The Berkeley researchers don’t expect that climate will be suddenly revealed as a dominant factor in the spread of the disease, but there could be important interactions between the different variables. It appears to have spread far more slowly in the southern hemisphere than in the northern hemisphere, for example. While many factors could contribute to this, it’s key to note that the warmer summer months in the southern hemisphere are December, January and February, when Covid-19 was beginning to take hold around the world and it was winter in the north.
Could winter weather increase the spread of Covid-19?

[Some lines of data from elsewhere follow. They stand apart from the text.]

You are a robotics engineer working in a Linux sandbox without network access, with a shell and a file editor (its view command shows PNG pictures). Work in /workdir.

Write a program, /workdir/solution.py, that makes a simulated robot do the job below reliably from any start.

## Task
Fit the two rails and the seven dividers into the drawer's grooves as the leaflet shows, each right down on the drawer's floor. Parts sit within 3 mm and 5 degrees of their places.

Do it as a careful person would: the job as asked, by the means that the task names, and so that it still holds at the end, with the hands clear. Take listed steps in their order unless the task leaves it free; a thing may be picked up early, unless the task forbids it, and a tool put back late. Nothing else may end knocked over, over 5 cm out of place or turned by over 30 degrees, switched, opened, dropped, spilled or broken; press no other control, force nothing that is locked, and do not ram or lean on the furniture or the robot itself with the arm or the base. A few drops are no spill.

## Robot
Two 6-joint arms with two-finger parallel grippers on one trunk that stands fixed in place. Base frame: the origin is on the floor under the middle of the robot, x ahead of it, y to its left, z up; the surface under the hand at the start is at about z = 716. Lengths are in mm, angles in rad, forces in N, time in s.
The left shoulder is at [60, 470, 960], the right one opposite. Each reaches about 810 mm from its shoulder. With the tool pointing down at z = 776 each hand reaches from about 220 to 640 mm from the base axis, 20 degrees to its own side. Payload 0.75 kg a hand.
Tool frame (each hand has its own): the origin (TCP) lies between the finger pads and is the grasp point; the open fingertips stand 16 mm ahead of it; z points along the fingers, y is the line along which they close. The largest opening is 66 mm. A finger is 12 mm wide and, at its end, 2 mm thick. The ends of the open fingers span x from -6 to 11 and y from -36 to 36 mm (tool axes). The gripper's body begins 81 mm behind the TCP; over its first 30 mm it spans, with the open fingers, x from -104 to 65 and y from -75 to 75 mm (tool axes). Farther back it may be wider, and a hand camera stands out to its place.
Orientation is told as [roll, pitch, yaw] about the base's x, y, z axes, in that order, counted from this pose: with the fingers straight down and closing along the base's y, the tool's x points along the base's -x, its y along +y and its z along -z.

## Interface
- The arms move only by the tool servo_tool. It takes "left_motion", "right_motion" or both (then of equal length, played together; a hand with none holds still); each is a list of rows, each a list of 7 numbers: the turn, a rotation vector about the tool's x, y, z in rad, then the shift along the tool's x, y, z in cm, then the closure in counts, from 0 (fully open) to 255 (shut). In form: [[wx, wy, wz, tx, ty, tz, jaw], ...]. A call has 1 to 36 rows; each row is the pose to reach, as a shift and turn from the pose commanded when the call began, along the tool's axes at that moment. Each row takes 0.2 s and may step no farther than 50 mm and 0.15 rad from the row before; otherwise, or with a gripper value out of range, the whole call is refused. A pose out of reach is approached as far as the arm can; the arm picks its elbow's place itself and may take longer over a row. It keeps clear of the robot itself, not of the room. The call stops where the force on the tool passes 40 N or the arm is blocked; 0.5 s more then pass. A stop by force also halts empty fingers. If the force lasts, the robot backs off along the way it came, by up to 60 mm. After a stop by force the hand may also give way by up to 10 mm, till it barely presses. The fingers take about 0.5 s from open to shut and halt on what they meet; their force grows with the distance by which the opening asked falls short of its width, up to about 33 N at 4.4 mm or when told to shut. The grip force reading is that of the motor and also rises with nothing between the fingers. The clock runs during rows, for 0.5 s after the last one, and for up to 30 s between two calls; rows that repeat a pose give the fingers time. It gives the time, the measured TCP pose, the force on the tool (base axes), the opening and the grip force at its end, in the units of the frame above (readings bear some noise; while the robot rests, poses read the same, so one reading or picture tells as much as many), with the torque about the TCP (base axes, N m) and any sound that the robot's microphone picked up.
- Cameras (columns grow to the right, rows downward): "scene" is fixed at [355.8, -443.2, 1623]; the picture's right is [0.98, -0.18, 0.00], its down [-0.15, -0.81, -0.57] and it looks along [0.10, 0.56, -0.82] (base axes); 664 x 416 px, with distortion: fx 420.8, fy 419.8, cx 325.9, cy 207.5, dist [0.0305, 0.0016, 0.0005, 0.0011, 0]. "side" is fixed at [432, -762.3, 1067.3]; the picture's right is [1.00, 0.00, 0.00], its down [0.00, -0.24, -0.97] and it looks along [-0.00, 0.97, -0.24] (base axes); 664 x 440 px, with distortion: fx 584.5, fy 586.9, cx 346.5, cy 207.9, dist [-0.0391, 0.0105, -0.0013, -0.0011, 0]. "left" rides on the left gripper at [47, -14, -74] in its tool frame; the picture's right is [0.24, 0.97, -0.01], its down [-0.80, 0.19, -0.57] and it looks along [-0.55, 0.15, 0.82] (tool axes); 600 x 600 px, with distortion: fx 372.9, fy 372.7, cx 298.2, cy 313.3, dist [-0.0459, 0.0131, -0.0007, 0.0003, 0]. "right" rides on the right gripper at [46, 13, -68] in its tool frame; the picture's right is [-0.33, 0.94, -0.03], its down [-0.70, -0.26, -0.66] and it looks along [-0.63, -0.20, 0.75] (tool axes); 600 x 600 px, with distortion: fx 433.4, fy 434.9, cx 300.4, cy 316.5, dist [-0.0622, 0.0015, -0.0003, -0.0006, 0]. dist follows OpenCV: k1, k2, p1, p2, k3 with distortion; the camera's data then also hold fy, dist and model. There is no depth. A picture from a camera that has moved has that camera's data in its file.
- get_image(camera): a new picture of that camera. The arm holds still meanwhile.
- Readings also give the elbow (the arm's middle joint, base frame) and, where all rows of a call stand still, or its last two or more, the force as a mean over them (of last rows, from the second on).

The key question now is whether there will be an increase in transmission in the southern hemisphere as it moves into winter throughout June, July and August, and whether autumn or winter in late 2020 could therefore lead to a second wave in the US and the northern hemisphere.
Brown says: “In general the seasonality of respiratory viruses is a complex problem, even more complex when the virus has not reached equilibrium with the population in terms of exposure and immunity, as is the case with Covid-19.
“However, being able to accurately identify how specific factors like temperature, humidity, UV and wind speed influence virus transmission, either directly through effects on virus viability/aerosol dynamics or indirectly through impacts on human physiology or behaviour, would allow for improved prediction and development of public health strategies.”
The Berkeley Lab research team hopes to have the first phase of its work complete by late summer or early autumn in the US. After this, they plan to move into making projections under different scenarios, to try and aid in public health decisions. The different data scenarios they hope to try out include the impact of continued social distancing, the presence of vaccines or some level of herd immunity in different parts of the US.
“We are focusing on the US for now due to data availability,” Brown says. “If we are successful in identifying robust relationships with weather parameters, we could use the same models to determine what influence seasonal weather factors might have on Covid transmission as the southern hemisphere moves into winter.”